"This may finally set in motion a U.S. expansion," said Chris Hurt.
"However, even with expansion getting under way this fall and
winter, the additional market supplies are not expected to show up
until the fall of 2006. This means that next year should be
profitable for producers." Hurt's comments came as he reviewed the
hog market, where several factors have come up positive for the pork
industry and prices have responded in an upward manner. If these
forces remain positive, Hurt noted, higher prices can be expected in
the lean hog futures markets, especially into 2006.
"Maybe the biggest positive news for the industry came Aug. 12
with the USDA's August crop production report," said Hurt. "That
report suggested that the nation's corn crop would be above 10
billion bushels, providing sufficient stocks, with no need to ration
usage.
"Soybean production was viewed as barely sufficient to meet
upcoming usage, with only modestly higher prices than for last
year's crop. Final yields will still be important for meal prices.
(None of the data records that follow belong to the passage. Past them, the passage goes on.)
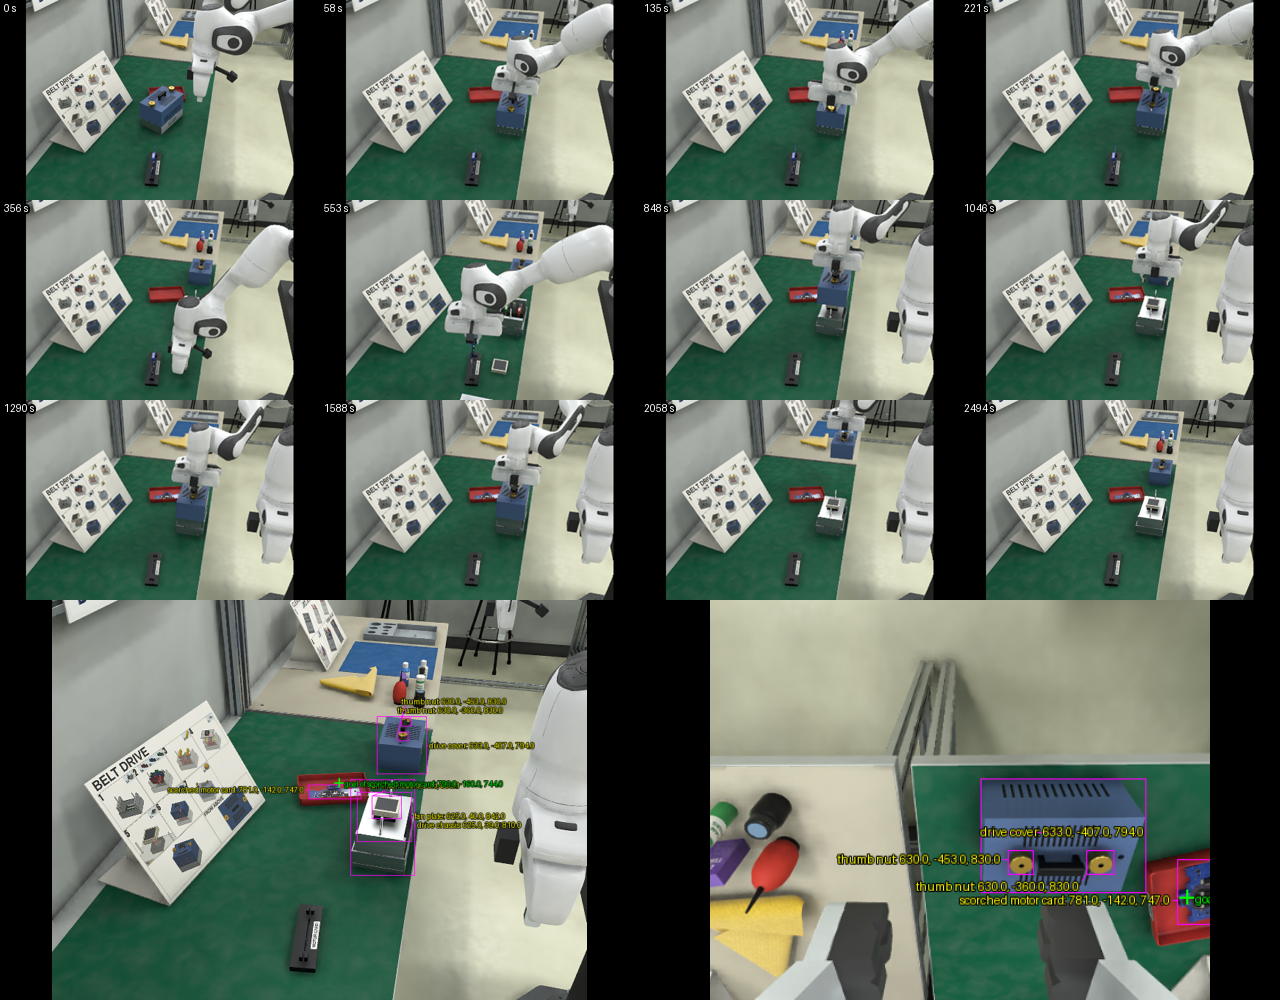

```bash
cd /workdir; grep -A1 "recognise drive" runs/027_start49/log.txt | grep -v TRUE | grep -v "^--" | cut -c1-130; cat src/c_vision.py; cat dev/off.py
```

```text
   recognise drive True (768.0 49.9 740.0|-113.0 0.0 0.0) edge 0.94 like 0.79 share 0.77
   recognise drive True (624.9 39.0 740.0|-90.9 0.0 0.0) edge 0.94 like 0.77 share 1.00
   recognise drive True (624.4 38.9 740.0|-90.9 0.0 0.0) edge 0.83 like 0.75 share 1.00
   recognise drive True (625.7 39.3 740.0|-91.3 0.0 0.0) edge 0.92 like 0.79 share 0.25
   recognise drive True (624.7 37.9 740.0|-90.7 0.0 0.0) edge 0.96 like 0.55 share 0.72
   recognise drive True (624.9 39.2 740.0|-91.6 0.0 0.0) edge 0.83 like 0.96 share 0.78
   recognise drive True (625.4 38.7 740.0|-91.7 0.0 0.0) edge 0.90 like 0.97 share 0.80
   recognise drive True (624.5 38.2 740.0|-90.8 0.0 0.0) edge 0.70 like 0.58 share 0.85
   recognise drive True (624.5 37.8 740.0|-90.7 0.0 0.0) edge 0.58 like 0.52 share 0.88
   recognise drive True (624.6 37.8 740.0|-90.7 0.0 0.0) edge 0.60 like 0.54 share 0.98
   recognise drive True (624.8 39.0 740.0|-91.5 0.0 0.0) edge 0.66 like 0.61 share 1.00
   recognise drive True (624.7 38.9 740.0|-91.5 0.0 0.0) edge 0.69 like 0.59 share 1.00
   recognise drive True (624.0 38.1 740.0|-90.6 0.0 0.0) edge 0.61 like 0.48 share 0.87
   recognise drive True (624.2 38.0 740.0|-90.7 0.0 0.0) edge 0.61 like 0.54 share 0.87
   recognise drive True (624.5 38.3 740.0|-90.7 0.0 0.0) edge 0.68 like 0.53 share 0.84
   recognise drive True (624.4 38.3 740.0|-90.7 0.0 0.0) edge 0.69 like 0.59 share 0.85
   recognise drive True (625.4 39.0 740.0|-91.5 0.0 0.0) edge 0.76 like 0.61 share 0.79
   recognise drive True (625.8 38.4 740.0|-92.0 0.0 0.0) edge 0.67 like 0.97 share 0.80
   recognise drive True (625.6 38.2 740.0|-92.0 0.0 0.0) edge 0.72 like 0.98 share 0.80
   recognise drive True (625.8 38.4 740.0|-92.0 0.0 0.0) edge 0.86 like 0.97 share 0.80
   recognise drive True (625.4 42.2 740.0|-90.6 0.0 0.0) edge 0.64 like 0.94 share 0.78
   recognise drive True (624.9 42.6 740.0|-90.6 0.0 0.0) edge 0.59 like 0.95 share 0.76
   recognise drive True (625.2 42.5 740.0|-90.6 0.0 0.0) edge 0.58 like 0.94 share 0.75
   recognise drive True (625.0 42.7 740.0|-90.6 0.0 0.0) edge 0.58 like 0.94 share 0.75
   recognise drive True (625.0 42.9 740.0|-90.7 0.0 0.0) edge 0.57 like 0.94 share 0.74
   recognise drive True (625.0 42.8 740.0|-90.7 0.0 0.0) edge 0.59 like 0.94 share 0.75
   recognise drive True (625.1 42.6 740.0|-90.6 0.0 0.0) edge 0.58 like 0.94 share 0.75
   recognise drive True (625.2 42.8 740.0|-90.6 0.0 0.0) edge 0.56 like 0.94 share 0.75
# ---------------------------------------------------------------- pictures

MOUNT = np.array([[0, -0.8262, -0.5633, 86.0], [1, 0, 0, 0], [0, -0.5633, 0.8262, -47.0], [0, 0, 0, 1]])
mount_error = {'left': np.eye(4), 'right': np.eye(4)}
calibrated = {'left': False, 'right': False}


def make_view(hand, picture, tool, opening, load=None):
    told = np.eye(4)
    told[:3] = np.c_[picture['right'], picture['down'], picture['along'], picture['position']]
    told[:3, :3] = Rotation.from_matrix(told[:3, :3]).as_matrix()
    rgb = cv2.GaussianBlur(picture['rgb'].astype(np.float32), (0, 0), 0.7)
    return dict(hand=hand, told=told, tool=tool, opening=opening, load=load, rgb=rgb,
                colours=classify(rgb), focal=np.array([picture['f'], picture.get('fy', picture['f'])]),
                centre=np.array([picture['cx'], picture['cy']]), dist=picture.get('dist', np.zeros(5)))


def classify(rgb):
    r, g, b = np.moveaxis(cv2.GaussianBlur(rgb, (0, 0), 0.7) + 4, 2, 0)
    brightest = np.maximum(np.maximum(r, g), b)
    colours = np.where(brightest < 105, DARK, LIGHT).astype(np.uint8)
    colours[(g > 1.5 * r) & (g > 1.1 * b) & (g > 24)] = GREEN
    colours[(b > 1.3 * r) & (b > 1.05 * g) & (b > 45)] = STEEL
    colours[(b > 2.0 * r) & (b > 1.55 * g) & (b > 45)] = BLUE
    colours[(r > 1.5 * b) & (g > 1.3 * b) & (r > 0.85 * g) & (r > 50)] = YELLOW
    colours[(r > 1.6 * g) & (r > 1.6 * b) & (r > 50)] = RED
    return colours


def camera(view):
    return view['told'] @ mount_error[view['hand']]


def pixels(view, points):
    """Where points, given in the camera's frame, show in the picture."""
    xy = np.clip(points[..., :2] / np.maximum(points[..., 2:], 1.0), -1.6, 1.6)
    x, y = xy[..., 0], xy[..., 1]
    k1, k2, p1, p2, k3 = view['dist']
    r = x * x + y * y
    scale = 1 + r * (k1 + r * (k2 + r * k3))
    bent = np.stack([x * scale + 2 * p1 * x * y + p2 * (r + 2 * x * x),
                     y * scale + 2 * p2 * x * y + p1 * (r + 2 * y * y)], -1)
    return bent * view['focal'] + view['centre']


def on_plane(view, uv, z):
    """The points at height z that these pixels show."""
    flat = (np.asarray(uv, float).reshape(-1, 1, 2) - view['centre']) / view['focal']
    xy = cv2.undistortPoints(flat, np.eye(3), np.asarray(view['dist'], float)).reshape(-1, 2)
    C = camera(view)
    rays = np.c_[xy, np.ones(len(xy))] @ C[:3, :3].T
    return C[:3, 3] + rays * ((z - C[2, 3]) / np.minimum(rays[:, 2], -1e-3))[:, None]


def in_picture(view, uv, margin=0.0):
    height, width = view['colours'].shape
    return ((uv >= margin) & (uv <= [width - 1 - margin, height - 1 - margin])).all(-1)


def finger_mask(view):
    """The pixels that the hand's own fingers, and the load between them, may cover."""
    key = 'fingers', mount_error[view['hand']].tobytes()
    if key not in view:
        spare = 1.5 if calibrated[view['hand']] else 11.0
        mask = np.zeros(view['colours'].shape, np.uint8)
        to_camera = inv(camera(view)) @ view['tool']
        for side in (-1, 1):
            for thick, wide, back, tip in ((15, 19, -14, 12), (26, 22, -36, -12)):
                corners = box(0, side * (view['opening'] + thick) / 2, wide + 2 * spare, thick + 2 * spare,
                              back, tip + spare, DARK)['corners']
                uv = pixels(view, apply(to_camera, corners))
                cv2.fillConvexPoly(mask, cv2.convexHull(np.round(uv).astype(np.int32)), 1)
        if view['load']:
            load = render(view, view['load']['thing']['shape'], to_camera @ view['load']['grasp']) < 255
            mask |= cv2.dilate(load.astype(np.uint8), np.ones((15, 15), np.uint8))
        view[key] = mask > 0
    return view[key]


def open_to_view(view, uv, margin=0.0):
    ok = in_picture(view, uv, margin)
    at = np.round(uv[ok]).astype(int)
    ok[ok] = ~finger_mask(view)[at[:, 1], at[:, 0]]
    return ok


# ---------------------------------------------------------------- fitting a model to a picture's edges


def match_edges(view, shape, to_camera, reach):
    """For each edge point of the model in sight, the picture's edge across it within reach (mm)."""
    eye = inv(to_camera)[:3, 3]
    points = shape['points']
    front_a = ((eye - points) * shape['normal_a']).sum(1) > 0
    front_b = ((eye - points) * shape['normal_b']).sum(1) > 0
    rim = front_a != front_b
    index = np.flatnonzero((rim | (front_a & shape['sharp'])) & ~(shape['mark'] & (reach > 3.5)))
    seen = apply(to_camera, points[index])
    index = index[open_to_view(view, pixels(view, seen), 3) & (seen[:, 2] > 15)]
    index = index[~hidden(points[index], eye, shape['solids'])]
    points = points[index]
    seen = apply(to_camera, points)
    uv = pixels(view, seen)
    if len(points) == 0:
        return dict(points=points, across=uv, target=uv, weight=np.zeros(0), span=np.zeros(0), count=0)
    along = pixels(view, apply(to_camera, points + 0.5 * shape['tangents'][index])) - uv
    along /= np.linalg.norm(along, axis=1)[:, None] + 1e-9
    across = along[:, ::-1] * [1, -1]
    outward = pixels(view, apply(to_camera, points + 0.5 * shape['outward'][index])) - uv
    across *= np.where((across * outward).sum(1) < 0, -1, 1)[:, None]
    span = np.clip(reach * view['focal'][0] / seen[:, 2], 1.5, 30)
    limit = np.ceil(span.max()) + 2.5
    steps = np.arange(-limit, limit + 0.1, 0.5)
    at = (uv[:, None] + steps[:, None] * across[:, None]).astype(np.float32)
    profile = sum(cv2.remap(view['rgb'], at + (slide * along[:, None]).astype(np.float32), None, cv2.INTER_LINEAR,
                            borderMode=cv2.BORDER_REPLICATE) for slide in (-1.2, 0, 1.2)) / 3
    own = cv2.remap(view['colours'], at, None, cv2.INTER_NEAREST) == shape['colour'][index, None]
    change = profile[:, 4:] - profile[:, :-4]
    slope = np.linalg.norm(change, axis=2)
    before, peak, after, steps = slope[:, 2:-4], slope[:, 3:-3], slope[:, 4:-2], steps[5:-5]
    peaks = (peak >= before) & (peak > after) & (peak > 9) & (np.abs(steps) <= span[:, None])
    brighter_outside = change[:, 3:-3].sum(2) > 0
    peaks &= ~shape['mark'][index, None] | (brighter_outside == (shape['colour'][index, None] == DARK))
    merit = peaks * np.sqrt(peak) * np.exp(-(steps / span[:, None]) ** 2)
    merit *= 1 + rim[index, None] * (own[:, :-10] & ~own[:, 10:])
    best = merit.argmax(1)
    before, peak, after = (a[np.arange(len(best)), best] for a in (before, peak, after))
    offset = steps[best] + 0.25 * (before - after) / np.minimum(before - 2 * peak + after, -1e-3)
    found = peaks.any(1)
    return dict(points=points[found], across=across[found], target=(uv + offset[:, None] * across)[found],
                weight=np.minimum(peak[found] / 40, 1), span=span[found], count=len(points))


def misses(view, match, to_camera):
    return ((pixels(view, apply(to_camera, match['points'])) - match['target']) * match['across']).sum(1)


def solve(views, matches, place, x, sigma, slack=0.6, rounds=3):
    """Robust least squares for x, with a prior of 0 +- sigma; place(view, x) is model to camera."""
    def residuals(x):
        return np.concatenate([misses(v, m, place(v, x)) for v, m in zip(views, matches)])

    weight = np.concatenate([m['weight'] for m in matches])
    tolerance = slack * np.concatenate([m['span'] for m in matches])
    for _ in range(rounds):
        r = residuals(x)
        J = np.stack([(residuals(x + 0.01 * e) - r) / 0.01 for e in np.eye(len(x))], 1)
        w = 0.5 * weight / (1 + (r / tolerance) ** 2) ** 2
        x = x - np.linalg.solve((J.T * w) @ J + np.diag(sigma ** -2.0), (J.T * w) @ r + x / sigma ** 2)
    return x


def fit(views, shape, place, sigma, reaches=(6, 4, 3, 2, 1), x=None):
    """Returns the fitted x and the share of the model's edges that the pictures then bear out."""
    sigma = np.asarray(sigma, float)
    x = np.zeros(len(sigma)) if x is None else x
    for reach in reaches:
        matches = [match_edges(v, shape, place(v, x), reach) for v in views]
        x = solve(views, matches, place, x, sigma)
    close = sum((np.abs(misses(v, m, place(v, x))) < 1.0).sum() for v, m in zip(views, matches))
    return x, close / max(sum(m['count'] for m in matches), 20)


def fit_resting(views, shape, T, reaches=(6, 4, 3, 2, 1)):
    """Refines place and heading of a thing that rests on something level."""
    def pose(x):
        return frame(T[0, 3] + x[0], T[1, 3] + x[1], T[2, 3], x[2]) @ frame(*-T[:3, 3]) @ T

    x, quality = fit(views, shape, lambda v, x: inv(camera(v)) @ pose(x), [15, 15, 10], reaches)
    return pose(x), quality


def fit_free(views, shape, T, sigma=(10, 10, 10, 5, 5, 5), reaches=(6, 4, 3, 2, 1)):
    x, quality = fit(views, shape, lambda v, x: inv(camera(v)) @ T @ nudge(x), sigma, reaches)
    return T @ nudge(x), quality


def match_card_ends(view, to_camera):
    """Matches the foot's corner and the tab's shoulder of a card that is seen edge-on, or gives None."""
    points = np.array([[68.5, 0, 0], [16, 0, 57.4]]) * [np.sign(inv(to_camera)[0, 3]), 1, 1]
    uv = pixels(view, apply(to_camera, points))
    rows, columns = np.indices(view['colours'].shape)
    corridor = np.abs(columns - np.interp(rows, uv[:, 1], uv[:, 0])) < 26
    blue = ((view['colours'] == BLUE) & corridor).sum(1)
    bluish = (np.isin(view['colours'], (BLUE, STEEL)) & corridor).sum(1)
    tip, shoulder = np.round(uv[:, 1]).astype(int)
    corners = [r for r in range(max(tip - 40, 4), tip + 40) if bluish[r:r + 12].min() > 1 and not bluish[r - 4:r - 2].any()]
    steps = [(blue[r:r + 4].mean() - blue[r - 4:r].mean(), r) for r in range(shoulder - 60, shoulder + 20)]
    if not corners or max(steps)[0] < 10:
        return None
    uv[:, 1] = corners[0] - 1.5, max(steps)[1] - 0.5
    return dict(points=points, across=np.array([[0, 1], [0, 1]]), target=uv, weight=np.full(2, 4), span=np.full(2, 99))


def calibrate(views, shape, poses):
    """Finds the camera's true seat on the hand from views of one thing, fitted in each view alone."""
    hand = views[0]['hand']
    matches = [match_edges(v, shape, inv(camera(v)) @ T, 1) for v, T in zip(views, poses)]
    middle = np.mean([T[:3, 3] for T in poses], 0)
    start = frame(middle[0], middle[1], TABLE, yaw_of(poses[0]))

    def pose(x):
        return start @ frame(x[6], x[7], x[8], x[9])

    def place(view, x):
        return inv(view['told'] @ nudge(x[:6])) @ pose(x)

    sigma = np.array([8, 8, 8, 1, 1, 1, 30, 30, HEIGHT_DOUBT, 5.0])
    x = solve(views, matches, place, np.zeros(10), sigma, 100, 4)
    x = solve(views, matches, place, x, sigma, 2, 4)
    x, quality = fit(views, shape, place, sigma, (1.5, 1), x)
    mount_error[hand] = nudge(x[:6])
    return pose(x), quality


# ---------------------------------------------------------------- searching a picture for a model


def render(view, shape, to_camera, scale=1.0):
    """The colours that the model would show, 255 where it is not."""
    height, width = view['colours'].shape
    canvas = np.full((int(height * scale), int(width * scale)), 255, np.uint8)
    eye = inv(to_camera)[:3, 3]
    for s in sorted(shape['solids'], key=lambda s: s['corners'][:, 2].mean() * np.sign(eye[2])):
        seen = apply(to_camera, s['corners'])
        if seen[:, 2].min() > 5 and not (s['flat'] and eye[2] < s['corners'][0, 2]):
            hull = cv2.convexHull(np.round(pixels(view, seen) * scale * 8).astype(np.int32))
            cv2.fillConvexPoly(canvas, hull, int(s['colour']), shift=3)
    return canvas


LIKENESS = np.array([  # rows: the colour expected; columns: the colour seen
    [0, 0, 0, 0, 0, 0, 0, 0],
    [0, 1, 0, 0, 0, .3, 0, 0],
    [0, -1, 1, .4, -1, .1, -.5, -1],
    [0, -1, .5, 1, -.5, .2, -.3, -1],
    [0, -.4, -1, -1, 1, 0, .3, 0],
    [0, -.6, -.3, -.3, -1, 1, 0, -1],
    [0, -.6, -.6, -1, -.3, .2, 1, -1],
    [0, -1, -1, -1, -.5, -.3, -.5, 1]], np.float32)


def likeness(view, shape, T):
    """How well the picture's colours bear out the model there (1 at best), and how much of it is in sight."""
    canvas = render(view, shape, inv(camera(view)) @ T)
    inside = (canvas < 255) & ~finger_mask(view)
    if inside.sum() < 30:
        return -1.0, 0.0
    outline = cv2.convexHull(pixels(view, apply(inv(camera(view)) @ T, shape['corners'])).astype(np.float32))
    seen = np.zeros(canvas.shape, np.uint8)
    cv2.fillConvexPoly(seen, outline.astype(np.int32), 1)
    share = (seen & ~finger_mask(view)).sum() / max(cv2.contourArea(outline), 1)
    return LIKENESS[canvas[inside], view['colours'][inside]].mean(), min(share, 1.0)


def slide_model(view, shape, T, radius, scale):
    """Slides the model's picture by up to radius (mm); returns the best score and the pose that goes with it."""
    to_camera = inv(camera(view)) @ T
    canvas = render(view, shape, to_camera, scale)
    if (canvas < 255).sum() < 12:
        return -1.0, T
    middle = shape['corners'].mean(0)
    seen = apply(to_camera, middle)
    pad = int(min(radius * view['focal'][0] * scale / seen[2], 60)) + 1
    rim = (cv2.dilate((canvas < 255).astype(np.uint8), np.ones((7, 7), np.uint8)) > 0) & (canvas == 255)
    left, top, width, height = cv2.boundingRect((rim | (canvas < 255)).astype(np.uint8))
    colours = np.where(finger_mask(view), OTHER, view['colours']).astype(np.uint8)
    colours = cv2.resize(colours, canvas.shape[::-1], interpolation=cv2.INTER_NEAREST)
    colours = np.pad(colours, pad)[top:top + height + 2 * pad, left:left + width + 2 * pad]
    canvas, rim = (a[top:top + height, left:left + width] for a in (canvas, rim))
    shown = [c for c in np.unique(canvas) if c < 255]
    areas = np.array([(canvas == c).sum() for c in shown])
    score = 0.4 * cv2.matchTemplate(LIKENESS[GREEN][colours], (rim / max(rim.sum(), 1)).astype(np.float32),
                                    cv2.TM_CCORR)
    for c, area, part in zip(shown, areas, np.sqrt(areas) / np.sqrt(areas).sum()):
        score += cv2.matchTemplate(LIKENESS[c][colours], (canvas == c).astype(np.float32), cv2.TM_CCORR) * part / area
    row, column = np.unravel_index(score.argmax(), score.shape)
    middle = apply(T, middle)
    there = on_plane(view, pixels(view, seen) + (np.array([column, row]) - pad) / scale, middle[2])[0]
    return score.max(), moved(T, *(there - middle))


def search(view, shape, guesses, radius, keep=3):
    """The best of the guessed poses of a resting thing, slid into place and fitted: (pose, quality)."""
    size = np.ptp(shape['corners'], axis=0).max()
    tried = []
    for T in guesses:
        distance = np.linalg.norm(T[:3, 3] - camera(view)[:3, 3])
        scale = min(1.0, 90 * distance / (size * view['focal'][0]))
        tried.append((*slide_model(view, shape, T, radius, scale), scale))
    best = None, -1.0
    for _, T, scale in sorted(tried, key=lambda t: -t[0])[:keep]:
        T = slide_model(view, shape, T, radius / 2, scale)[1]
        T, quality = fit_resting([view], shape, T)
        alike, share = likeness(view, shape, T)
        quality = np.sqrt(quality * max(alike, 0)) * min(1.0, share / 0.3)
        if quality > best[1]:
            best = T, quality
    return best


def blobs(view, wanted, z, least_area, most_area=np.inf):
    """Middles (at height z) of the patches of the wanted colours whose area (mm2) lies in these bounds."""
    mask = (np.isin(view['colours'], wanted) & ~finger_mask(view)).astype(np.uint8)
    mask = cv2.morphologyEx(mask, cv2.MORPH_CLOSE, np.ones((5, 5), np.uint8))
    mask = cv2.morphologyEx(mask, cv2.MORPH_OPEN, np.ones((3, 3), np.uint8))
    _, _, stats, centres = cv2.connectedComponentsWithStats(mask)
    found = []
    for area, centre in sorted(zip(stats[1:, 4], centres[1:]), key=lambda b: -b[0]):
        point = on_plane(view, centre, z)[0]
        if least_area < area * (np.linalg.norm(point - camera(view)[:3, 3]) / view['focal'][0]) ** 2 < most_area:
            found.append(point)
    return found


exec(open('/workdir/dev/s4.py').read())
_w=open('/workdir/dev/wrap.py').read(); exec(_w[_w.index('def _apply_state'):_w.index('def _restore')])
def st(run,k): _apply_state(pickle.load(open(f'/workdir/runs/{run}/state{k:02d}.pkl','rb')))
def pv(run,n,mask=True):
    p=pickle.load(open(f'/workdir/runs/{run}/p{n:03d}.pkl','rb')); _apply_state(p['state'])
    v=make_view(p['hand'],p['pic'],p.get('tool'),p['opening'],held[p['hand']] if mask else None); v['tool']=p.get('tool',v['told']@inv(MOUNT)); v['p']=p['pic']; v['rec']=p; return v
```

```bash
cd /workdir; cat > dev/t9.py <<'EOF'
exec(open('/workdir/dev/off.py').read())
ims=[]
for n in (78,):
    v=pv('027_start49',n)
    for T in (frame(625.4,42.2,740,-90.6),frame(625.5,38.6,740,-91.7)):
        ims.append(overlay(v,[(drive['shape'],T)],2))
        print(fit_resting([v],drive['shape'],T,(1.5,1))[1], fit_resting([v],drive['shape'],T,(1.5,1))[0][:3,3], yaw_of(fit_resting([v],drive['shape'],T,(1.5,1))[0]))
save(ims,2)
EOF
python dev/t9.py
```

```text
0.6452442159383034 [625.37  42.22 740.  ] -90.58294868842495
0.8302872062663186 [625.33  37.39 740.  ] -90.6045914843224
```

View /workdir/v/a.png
The reduction in prices from mid-July highs to today is over 50
cents per bushel for corn and about $55 per ton for soybean meal."
Hurt said that the impact on anticipated costs of production is
$4 to $5 per live hundredweight lower. Costs now look to be around
$40 per live hundredweight, with prices over the next year averaging
in the $45 to $47 range.
"Pork supplies have remained moderate this summer as well," he
said. "After the USDA's June hogs and pigs report, which showed no
expansion, some felt more hogs would actually show up in the
slaughter mix after a year of very good profits. That has not been
the case, as June, July and August slaughter numbers have been up
only modestly and very close to the inventory numbers in the June
report."
Demand strength, after seemingly hitting a snag in midsummer, has
now rebounded. Exports remain strong and are up 24 percent so far
this year. Pork exports this year represent 13 percent of domestic
production.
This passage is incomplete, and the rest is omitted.